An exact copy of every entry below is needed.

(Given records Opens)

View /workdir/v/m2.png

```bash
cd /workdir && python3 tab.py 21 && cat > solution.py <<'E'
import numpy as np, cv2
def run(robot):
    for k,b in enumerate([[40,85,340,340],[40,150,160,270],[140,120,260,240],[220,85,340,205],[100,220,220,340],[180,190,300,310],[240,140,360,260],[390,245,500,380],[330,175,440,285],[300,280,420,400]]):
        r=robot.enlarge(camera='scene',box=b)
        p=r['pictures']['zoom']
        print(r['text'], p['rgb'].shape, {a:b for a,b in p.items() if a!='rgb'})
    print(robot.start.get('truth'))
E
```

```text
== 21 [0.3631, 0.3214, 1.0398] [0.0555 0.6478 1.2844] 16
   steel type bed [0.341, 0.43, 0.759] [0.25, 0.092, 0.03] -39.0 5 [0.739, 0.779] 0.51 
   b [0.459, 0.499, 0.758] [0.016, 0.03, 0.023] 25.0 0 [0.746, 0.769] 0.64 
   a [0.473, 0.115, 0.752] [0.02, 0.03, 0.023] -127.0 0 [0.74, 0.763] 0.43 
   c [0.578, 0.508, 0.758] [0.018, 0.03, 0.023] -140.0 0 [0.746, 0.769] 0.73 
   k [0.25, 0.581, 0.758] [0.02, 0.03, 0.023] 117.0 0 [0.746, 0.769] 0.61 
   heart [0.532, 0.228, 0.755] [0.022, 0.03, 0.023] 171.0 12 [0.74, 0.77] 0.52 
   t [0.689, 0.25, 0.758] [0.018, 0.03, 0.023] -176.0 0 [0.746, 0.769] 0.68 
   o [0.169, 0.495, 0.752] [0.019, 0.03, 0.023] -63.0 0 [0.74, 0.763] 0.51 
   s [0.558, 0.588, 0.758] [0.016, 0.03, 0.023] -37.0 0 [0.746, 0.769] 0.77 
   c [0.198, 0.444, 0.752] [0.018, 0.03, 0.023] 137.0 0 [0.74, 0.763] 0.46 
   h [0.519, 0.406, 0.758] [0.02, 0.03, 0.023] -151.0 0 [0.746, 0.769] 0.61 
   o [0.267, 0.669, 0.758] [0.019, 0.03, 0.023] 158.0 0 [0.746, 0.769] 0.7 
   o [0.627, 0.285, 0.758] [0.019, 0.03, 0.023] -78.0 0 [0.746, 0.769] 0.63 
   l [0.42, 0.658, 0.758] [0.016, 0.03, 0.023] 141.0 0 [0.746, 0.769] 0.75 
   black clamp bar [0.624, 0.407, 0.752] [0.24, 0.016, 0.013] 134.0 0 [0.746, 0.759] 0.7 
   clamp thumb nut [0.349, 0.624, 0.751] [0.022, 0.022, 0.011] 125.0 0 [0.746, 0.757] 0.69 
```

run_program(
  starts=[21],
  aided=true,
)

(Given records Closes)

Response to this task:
View /workdir/v/m2.png

```bash
cd /workdir && python3 tab.py 21 && cat > solution.py <<'E'
import numpy as np, cv2
def run(robot):
    for k,b in enumerate([[40,85,340,340],[40,150,160,270],[140,120,260,240],[220,85,340,205],[100,220,220,340],[180,190,300,310],[240,140,360,260],[390,245,500,380],[330,175,440,285],[300,280,420,400]]):
        r=robot.enlarge(camera='scene',box=b)
        p=r['pictures']['zoom']
        print(r['text'], p['rgb'].shape, {a:b for a,b in p.items() if a!='rgb'})
    print(robot.start.get('truth'))
E
```

```text
== 21 [0.3631, 0.3214, 1.0398] [0.0555 0.6478 1.2844] 16
   steel type bed [0.341, 0.43, 0.759] [0.25, 0.092, 0.03] -39.0 5 [0.739, 0.779] 0.51 
   b [0.459, 0.499, 0.758] [0.016, 0.03, 0.023] 25.0 0 [0.746, 0.769] 0.64 
   a [0.473, 0.115, 0.752] [0.02, 0.03, 0.023] -127.0 0 [0.74, 0.763] 0.43 
   c [0.578, 0.508, 0.758] [0.018, 0.03, 0.023] -140.0 0 [0.746, 0.769] 0.73 
   k [0.25, 0.581, 0.758] [0.02, 0.03, 0.023] 117.0 0 [0.746, 0.769] 0.61 
   heart [0.532, 0.228, 0.755] [0.022, 0.03, 0.023] 171.0 12 [0.74, 0.77] 0.52 
   t [0.689, 0.25, 0.758] [0.018, 0.03, 0.023] -176.0 0 [0.746, 0.769] 0.68 
   o [0.169, 0.495, 0.752] [0.019, 0.03, 0.023] -63.0 0 [0.74, 0.763] 0.51 
   s [0.558, 0.588, 0.758] [0.016, 0.03, 0.023] -37.0 0 [0.746, 0.769] 0.77 
   c [0.198, 0.444, 0.752] [0.018, 0.03, 0.023] 137.0 0 [0.74, 0.763] 0.46 
   h [0.519, 0.406, 0.758] [0.02, 0.03, 0.023] -151.0 0 [0.746, 0.769] 0.61 
   o [0.267, 0.669, 0.758] [0.019, 0.03, 0.023] 158.0 0 [0.746, 0.769] 0.7 
   o [0.627, 0.285, 0.758] [0.019, 0.03, 0.023] -78.0 0 [0.746, 0.769] 0.63 
   l [0.42, 0.658, 0.758] [0.016, 0.03, 0.023] 141.0 0 [0.746, 0.769] 0.75 
   black clamp bar [0.624, 0.407, 0.752] [0.24, 0.016, 0.013] 134.0 0 [0.746, 0.759] 0.7 
   clamp thumb nut [0.349, 0.624, 0.751] [0.022, 0.022, 0.011] 125.0 0 [0.746, 0.757] 0.69 
```

run_program(
  starts=[21],
  aided=true,
)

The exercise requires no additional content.